A part en vie de famille, en colocation, en pension ou à l’armée pour certains, le partage de son quotidien avec d’autres personnes n’est pas une habitude ou une expérience si courante ! La réponse favorable arrive avec les conseils de l’équipe de l’association WWOOF France. Mais on sait que ce n’est pas encore vraiment le début…

Mais où commence l’histoire ? Au premiers mails reçus. Un ou une inconnue a donc vu votre profil, lu plus ou moins bien votre description, s’est efforcé de son côté à se présenter et s’acquitter de sa cotisation à l’association. On est donc en terrain neutre, en égalité d’engagement. Les petites phrases pour expliquer ce qui est attendu, ce qui est offert comme ce qui est espéré.

Un profil de WWOOFeur à décoder. Novice ou expérimenté ? Est-ce un terre-à-terre ou une rêveuse ? Une pragmatique ou un utopiste ?
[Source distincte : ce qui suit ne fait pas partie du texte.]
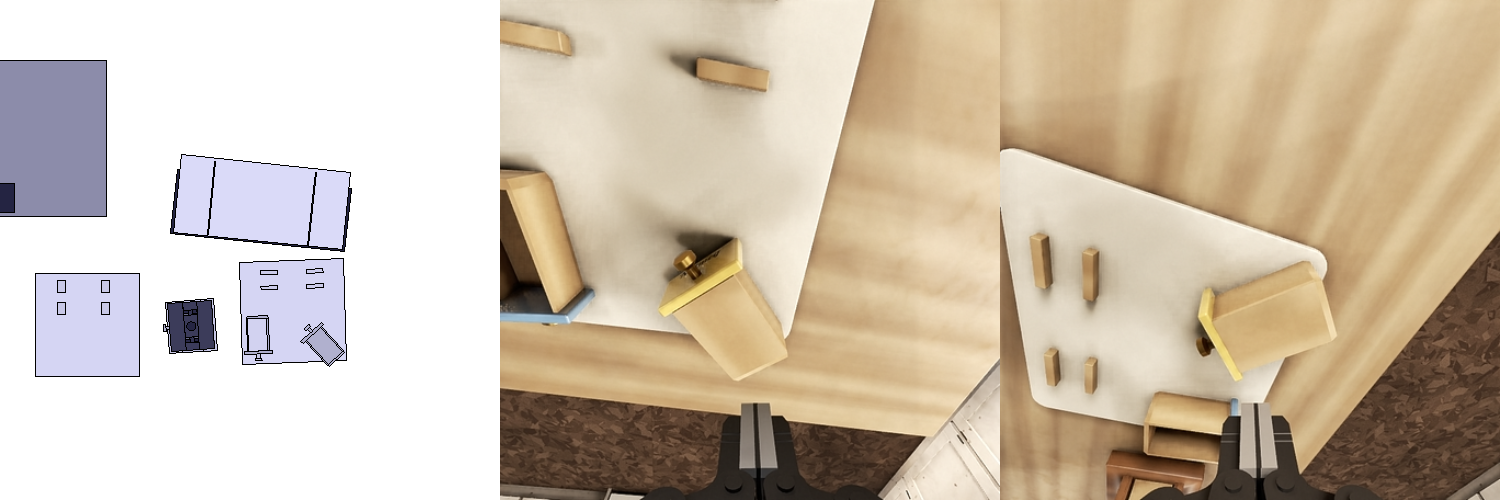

Comment deviner ce qui ne se découvrira qu’ensemble, en partageant un travail ou un repas ? Alors on ne se fixe pas de règle autres que « Ouvert ou fermé » cette semaine demandée. Si il n’y a plus de place, ou que la demande est trop décalée par rapport à ce que l’on peut apporter, c’est « Non » l’histoire s’arrête… Mais on peut envisager d’autres histoire en choisissant le bouton : « Peut être » ou « Oui » Avec le « Peut-être » c’est peut être le début de l’histoire : quelques échanges de messages, une adresse mail ou Whatsapp pour faciliter l’échange. Un peu plus de précisions sur les disponibilités, sur le travail ou les loisirs prévus, sur les conditions d’accueil, sur le projet poursuivi aussi bien par le voyageur que par l’hôte.

La magie de la rencontre commence avec la sincérité des réponses

La magie de la rencontre commence avec la sincérité des réponses, la compréhension des attentes ou des contraintes. Et si c’est le « Oui » qui l’emporte alors c’est un bon pas vers le début… Mais il y a parfois des cailloux sur le chemin : un désistement de dernière minute ça peut arriver, une autre direction subie ou choisie et l’histoire n’aura pas lieu…

Alors le début… c’est quand ? C’est parfois dans cette petite gare de campagne où l’on attend l’arrêt d’un train, avec quelques voyageurs habitués qui descendent sur le quai, et un ou une avec un sac à dos, qui a l’air un peu perdu(e), qui accroche votre regard et qui tout sourire réalise enfin que si le voyage en train est fini, celui d’une rencontre commence. C’est peut-être le bruit de ce doigt qui frappe au carreau d’une porte ouverte (qui ferme sa porte en été à la campagne?) et cette silhouette qui sort de la lumière du dehors pour entrer dans la fraîcheur d’une maison en été, un premier bonjour, une première embrassade. L’histoire a donc un début. Le reste de l’histoire, c’est une question de chance, de climat, d’opportunités… Et c’est l’histoire d’une rencontre.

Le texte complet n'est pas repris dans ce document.